A growing number of policymakers believe that investing in women and girls’ empowerment can reduce these and other gender-based inequalities. The United Nations' Sustainable Development Goal 5, for example, seeks to achieve gender equality and empower all women and girls. Increasing empowerment is also seen as a promising strategy to unlock greater economic growth in low- and middle-income countries.

In order to design effective policies and programs, however, researchers, policymakers, and practitioners must be able to accurately measure women’s and girls’ empowerment. A new research resource from MIT’s Abdul Latif Jameel Poverty Action Lab (J-PAL) addresses this challenge.

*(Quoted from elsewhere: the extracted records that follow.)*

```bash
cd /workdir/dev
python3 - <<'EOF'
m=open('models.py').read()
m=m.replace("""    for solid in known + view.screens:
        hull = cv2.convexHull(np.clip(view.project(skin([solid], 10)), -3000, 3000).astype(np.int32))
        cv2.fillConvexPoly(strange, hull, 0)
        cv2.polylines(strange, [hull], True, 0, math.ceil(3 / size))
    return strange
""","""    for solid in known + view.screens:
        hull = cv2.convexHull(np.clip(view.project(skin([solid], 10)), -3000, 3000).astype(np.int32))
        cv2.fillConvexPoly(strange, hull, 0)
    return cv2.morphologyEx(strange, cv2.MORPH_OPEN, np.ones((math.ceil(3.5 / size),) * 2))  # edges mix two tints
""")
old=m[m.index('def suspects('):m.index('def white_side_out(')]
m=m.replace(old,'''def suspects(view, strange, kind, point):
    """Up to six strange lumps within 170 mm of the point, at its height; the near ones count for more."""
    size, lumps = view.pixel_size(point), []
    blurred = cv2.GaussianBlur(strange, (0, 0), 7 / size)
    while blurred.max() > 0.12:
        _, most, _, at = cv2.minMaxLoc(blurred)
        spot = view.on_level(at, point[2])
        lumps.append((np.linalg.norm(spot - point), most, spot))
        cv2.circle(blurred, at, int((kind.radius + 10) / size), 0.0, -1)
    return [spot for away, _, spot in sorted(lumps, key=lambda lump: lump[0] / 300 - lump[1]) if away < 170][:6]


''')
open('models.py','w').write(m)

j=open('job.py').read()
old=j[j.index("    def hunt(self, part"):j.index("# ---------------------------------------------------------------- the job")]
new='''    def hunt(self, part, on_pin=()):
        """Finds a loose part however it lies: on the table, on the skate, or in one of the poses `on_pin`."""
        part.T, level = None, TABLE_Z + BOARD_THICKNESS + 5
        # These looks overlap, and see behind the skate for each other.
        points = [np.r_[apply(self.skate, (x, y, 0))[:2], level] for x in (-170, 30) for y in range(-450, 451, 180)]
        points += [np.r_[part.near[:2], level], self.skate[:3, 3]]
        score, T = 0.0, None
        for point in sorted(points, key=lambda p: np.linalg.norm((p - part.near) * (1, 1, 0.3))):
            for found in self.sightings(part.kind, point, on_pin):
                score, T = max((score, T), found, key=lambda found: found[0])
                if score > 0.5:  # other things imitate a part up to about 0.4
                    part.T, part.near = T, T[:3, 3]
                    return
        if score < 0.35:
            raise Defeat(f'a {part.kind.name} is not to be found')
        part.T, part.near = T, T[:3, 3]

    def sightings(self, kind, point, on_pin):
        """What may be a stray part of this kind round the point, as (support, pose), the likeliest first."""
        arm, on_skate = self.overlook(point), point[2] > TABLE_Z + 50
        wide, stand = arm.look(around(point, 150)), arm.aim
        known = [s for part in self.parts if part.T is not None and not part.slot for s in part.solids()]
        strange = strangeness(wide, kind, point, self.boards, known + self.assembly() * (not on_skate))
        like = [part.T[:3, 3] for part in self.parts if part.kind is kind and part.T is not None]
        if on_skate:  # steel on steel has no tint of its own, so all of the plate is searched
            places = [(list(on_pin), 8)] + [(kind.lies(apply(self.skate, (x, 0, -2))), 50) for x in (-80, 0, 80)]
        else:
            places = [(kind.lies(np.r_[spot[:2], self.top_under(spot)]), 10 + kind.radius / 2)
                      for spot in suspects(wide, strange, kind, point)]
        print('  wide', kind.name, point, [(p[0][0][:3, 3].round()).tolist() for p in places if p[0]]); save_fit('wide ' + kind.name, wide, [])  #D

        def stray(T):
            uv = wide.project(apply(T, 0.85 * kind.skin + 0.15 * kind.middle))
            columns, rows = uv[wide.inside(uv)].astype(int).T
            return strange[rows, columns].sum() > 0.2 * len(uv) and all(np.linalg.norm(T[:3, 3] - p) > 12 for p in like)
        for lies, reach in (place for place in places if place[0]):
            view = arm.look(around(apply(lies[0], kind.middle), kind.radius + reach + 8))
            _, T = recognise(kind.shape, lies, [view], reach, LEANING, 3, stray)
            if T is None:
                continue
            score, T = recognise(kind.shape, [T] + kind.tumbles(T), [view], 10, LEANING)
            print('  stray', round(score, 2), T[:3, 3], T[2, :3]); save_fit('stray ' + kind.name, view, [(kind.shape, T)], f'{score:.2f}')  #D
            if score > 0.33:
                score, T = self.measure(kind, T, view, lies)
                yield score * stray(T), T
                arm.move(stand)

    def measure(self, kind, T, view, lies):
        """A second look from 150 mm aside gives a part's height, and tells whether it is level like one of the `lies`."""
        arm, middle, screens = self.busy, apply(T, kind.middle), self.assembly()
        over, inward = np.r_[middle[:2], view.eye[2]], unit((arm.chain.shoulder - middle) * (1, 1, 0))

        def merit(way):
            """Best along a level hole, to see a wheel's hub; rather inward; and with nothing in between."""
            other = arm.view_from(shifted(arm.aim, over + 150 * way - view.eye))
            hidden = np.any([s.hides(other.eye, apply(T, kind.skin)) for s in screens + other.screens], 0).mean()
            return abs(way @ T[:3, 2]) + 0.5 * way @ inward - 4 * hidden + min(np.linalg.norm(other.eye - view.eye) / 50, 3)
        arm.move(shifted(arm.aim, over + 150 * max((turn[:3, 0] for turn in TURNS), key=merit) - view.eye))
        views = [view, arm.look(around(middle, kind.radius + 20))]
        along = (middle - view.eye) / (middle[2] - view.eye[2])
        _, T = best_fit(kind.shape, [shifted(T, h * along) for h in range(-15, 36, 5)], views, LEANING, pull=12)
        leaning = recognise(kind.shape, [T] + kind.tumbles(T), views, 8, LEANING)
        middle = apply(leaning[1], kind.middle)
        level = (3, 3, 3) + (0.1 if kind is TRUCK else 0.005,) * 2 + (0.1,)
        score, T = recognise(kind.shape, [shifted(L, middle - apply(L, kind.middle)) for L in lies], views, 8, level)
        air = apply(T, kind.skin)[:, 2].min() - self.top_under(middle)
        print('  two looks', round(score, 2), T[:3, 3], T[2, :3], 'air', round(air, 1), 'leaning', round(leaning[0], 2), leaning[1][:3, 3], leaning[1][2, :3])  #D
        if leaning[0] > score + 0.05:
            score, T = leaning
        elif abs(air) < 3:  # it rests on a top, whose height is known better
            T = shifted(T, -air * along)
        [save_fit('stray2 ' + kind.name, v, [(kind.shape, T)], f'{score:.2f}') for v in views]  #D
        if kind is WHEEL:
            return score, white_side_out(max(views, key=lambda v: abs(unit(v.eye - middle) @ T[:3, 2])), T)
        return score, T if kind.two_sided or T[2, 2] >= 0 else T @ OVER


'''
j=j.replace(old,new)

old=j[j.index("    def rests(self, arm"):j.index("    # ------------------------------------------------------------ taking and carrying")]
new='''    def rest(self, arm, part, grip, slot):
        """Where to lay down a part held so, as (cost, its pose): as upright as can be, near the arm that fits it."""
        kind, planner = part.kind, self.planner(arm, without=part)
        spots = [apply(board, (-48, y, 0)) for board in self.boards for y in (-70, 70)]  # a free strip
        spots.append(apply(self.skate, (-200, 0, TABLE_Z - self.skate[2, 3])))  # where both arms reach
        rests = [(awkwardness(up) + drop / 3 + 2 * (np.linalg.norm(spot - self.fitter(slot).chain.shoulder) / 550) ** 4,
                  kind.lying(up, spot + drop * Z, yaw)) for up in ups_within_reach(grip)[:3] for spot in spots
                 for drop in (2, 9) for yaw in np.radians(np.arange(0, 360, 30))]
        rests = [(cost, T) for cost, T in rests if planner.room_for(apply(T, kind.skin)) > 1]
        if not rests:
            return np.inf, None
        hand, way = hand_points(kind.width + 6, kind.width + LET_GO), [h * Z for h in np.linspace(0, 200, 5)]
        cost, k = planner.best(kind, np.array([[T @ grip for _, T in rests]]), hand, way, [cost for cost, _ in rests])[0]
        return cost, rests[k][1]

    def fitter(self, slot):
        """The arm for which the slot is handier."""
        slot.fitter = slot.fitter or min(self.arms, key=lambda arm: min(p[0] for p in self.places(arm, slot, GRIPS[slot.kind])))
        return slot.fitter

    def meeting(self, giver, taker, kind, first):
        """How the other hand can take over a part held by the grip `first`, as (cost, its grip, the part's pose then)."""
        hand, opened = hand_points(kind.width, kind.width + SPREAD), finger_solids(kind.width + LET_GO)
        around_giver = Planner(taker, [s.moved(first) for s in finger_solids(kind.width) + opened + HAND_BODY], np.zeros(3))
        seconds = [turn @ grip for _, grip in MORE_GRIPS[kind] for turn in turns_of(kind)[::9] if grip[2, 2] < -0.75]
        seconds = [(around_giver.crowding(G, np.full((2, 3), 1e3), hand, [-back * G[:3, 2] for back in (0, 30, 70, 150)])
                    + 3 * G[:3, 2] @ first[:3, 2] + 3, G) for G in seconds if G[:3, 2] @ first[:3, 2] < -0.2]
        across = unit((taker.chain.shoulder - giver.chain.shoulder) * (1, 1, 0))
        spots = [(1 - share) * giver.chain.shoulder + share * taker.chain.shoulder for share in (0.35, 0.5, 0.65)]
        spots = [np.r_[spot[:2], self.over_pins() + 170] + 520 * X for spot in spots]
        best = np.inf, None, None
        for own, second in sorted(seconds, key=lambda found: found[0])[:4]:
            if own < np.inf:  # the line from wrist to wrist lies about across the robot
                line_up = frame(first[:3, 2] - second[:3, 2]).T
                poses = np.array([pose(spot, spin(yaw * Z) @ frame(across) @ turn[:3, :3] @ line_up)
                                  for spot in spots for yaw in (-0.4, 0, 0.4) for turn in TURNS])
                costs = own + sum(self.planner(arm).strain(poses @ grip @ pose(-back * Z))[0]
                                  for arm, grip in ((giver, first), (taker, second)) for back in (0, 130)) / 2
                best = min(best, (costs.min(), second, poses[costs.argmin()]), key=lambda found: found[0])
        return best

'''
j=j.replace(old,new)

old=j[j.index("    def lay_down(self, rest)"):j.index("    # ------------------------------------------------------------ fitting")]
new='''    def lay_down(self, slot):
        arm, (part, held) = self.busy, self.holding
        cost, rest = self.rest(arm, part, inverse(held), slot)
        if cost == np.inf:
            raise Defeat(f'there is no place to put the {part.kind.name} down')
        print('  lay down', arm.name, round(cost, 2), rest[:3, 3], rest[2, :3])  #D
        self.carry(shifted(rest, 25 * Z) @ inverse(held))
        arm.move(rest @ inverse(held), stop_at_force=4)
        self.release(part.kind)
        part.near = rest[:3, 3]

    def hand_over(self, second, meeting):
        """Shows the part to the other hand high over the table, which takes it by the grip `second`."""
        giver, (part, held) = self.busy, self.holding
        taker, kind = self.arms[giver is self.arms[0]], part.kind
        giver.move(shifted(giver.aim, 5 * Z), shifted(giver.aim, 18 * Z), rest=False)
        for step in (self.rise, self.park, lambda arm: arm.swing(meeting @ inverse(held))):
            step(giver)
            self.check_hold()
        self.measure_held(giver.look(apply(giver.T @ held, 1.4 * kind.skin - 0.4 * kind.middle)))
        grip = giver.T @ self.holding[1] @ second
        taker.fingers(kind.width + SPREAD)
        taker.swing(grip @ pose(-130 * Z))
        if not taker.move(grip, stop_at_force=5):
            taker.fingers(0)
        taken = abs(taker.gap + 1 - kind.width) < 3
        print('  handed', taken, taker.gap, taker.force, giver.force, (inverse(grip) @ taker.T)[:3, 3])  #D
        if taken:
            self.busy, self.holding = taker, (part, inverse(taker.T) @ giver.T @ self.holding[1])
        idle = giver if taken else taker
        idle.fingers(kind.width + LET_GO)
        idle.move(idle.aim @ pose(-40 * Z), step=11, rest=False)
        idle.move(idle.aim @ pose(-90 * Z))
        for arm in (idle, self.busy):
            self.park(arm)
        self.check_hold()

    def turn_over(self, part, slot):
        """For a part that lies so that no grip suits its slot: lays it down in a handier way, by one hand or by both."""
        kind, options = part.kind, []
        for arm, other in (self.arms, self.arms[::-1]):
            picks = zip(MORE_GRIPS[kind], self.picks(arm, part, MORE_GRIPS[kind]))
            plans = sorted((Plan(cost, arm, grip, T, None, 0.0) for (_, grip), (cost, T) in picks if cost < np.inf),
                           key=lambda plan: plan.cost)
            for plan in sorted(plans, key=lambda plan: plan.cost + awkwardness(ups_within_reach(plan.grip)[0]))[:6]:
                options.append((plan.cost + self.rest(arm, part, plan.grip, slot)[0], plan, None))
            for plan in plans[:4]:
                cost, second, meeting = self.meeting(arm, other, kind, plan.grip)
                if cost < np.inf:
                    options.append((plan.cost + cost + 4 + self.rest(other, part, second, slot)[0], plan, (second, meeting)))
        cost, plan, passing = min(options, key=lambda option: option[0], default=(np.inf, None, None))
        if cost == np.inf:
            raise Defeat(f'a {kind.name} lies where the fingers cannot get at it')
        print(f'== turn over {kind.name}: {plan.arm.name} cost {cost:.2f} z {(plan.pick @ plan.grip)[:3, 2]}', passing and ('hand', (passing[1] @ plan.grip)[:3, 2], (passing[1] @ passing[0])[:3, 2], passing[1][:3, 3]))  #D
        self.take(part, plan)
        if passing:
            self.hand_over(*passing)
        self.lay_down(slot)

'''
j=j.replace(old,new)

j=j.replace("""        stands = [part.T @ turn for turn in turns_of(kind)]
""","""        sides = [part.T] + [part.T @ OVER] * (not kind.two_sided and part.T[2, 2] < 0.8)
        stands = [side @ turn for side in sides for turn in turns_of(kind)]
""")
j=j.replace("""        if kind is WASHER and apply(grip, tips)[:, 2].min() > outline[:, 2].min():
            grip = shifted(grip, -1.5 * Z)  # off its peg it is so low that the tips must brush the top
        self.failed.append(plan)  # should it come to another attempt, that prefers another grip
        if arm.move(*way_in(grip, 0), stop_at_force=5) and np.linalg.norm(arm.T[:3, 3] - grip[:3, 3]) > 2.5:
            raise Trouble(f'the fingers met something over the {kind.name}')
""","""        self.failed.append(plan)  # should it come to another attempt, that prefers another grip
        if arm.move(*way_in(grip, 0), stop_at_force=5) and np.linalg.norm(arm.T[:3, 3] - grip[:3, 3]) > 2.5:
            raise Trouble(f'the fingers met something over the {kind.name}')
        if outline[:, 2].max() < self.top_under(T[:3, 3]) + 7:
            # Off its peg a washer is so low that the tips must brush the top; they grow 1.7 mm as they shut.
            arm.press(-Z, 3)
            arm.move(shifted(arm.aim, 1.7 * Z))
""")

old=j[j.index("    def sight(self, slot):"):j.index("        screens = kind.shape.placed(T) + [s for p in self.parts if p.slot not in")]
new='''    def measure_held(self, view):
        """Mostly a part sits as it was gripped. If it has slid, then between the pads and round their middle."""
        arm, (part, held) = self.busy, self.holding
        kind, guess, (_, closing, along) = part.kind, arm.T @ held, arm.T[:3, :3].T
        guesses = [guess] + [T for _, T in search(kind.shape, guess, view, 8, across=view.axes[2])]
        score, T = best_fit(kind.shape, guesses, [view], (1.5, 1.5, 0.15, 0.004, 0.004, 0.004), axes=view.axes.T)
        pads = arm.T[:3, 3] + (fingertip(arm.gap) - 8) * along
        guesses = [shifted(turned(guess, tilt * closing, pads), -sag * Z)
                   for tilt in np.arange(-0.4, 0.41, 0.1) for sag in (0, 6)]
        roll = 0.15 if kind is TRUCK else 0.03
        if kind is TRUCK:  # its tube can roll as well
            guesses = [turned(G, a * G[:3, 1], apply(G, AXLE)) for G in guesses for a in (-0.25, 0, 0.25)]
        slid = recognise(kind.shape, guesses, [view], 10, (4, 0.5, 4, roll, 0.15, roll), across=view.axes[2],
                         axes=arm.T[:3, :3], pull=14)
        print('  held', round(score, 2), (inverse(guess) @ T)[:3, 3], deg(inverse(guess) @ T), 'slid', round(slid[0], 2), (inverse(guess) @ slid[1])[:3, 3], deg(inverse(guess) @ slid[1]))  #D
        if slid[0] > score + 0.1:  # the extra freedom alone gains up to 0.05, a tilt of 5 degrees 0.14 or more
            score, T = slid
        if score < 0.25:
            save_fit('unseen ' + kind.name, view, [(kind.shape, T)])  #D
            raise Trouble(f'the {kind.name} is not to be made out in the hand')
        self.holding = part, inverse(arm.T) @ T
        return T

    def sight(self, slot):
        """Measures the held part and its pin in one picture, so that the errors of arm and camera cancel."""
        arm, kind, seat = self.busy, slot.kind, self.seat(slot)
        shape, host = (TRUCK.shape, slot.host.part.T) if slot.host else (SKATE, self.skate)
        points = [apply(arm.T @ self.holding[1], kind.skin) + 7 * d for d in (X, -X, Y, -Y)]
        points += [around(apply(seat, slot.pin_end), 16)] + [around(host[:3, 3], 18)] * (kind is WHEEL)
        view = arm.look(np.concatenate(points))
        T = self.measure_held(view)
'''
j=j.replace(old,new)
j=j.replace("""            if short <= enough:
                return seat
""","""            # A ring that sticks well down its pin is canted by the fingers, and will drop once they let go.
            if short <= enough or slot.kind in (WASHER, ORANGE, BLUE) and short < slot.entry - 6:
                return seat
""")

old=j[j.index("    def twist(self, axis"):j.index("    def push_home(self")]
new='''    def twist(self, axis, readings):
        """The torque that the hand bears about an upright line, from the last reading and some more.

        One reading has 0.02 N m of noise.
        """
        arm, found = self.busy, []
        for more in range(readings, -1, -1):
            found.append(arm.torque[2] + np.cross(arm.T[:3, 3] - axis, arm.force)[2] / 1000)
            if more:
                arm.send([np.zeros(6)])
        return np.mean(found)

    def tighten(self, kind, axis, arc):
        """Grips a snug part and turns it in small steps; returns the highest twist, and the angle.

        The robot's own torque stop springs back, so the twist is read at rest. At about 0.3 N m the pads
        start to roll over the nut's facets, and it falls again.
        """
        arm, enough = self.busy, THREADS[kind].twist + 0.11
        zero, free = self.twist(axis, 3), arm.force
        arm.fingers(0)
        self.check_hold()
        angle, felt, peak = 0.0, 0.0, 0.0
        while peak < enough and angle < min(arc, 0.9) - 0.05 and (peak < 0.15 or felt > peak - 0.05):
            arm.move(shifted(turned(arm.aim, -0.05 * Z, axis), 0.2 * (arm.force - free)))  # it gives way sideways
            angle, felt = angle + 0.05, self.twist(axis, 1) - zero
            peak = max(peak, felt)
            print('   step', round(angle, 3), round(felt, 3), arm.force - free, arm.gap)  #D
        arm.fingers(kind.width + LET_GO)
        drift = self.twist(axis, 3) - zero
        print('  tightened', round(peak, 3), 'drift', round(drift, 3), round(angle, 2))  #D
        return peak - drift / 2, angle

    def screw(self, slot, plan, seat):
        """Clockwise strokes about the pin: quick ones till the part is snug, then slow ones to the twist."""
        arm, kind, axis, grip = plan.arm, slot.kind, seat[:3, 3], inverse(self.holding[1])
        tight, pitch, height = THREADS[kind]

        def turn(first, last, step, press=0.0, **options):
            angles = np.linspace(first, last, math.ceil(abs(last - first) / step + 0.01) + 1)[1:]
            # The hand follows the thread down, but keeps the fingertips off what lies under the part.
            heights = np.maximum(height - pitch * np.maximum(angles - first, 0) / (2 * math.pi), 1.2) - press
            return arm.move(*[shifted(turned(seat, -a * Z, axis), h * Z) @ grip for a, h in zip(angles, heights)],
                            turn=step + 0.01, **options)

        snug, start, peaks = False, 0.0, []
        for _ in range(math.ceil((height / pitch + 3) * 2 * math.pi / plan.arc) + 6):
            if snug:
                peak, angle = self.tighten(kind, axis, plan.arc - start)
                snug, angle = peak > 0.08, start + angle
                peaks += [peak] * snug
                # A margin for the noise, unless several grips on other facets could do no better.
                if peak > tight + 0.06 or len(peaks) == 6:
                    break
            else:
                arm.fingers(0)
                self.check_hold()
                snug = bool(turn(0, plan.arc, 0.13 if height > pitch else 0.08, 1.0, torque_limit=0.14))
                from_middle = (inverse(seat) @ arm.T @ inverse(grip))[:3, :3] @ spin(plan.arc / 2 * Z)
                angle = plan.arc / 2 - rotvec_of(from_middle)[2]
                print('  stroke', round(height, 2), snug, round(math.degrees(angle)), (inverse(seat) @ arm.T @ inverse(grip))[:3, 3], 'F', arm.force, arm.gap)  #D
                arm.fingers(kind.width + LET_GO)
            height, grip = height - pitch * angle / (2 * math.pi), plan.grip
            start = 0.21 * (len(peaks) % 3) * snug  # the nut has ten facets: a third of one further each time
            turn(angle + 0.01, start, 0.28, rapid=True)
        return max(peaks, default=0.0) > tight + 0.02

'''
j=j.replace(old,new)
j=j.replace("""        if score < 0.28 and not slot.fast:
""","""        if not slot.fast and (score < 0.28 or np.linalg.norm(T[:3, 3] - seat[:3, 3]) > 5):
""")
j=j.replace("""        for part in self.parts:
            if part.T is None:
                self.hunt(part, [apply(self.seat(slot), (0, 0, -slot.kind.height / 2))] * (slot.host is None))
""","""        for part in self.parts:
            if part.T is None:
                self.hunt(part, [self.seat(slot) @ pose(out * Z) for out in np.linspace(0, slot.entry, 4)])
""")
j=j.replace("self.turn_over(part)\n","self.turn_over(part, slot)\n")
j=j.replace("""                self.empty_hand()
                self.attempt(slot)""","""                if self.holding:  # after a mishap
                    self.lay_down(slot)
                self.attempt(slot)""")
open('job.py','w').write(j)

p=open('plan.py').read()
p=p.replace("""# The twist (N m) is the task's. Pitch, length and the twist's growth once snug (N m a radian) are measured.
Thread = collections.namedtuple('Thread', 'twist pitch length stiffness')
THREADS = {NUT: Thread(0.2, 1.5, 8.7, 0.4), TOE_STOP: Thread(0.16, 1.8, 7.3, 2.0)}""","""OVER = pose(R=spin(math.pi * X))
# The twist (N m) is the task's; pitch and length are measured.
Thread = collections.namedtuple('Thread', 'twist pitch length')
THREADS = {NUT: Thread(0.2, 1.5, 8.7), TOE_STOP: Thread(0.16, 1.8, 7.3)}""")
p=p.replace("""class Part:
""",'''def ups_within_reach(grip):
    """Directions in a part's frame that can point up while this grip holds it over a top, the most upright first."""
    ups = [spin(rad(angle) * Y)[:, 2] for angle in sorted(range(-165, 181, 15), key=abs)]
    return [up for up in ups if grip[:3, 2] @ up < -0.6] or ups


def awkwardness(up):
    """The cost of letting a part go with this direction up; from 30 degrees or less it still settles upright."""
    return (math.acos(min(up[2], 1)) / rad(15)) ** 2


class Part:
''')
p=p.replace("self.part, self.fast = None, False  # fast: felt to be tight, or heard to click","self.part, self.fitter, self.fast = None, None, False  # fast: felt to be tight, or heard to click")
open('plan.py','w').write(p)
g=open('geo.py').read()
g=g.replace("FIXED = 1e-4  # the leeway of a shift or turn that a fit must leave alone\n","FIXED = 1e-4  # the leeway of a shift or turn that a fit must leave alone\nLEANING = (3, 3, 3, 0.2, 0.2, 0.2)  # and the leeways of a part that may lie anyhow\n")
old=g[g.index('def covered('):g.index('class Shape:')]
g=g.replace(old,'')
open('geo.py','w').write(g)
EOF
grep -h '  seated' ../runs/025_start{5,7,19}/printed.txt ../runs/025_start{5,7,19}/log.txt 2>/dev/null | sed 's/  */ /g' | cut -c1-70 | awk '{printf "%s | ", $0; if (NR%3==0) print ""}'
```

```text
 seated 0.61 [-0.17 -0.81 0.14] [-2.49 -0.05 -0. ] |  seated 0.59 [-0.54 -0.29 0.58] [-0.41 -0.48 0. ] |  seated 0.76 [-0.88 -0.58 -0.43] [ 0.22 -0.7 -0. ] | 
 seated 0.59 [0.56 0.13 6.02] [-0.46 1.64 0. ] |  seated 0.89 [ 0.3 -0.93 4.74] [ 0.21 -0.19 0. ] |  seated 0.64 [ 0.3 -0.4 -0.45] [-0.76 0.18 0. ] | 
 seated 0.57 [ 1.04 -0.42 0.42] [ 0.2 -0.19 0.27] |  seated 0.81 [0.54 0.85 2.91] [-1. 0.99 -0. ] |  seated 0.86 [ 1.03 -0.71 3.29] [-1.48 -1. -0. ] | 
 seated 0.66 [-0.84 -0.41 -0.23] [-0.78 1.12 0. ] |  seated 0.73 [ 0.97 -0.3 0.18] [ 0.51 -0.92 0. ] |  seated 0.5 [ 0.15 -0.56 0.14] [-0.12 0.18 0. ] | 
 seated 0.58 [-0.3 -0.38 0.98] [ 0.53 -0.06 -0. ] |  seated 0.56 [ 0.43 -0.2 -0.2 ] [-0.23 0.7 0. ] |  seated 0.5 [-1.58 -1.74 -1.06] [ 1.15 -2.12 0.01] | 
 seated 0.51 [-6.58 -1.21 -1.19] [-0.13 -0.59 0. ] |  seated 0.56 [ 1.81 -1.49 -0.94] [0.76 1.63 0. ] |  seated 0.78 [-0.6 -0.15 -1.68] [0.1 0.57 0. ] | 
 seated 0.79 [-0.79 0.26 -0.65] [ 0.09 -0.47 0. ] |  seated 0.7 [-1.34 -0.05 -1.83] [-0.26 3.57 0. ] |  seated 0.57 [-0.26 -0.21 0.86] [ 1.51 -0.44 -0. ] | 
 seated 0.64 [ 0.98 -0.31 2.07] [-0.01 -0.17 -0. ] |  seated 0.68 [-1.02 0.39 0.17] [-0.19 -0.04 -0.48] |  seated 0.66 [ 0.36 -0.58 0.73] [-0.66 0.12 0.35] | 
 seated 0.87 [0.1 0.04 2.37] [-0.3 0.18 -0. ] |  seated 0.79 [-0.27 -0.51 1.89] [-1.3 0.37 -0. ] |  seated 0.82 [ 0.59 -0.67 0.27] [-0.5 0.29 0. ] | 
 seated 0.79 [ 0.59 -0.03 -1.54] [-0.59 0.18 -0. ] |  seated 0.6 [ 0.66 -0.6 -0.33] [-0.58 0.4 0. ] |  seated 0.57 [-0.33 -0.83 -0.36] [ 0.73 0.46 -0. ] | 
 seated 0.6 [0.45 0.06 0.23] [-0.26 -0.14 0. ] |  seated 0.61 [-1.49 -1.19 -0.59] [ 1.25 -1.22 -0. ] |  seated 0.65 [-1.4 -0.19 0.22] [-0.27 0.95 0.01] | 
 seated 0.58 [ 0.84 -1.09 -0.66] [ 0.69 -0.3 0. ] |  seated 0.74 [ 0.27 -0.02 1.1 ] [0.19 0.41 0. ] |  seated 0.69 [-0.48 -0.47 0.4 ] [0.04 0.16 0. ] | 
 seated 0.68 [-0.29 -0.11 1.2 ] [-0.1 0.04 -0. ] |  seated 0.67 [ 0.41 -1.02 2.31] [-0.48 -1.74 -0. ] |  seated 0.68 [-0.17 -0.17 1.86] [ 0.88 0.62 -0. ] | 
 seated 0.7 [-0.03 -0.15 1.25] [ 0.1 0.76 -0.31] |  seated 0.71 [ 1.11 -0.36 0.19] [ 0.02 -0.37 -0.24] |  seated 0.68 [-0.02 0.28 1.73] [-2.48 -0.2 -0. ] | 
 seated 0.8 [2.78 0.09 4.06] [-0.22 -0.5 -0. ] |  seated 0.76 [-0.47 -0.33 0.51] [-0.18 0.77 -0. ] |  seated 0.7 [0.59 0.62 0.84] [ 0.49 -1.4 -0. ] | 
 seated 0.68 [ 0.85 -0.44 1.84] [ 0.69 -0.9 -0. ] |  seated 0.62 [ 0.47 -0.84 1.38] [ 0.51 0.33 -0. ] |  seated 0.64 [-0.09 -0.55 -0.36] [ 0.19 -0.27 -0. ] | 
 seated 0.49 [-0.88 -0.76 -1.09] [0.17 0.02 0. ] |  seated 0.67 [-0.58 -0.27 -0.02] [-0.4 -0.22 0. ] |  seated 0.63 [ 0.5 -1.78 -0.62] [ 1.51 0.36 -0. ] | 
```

Co-authored by Rachel Glennerster, chief economist at the UK Department for International Development and former executive director of J-PAL; and Lucia Diaz-Martin and Claire Walsh of J-PAL, the “Practical Guide to Measuring Women’s and Girls’ Empowerment” offers guidance on strategies to help navigate and overcome common challenges in effectively measuring empowerment in impact evaluations.

Evaluating impact

Researchers can rarely observe people’s decision-making in real-time, and survey questions that ask study participants about decision-making do not always lead to reliable responses, particularly when questions touch on sensitive topics. For these reasons, it can be hard for researchers and practitioners to identify whether a social program or intervention actually increased people’s decision-making power, a common measure of empowerment.

Beyond survey challenges, questions arise around which outcomes best capture changes in empowerment. For example, should researchers focus on measuring educational attainment? Agency in household or community decision-making? Employment and control over income? Women and girls experience constraints that are deeply tied to their specific context. Because these constraints can vary so widely, what empowerment looks like for female students in Ghana might be very different from what it looks like for women living in a rural village in India. Researchers often grapple with how to generalize lessons learned from a particular program when what empowerment looks like can vary greatly around the world.

J-PAL’s new guide draws on strategies from multiple academic disciplines to tackle these measurement issues. Rich with case studies and concrete examples, it outlines actionable steps to improve measurement.

Determine local context

Understanding the local context is key. Before trying to measure empowerment in an impact evaluation, researchers must have a nuanced picture of the local context and the specific barriers that women face when trying to make meaningful choices about their own lives. Qualitative research methods such as semi-structured interviews, needs assessments, direct observation, and focus groups can help by creating repeated opportunities to listen closely to the people living in a particular community. A measurement strategy to quantify empowerment is only as good as researchers and practitioners’ understanding of gender and power dynamics in the local context.

In an evaluation in Bangladesh, for example, Glennerster and co-authors were interested in measuring adolescent girls’ mobility. After several focus groups with adolescent girls they learned that asking the generic question “How far away can you travel from home by yourself?” would not capture how a girl’s mobility was constrained, because the answer depended on what she was doing and for whom. Girls could travel to and from school alone, but they could not travel alone to do things that only had value to them, like going to local fairs. Since empowerment is about people’s abilities to make choices that matter to them, researchers added a question about mobility for activities that only had value to the adolescent girls in addition to the usual questions about going to school or visiting relatives.

Develop a theory for how intervention generates impact

Developing a clear theory of how an intervention generates impact can help researchers select accurate indicators of empowerment. To identify the outcomes of a women’s empowerment program (the change or impact we expect to see) and indicators (observable signals we use to measure that change), researchers and practitioners need a deep understanding of the pathways through which the program can affect people’s lives.

Mapping these pathways, from program inputs (like funding and staff time) to long-term outcomes, is also known as a “theory of change” and results in documentation of a program’s logical chain of results. This mapping process helps clarify appropriate measurement indicators, and helps researchers identify which assumptions must hold true for the program to succeed.

Develop a plan and carry out testing

Once researchers decide what outcomes to measure, they should develop and pilot data collection instruments in communities similar to ones where the evaluation will take place. This is an important reality check to make sure surveys work in local contexts.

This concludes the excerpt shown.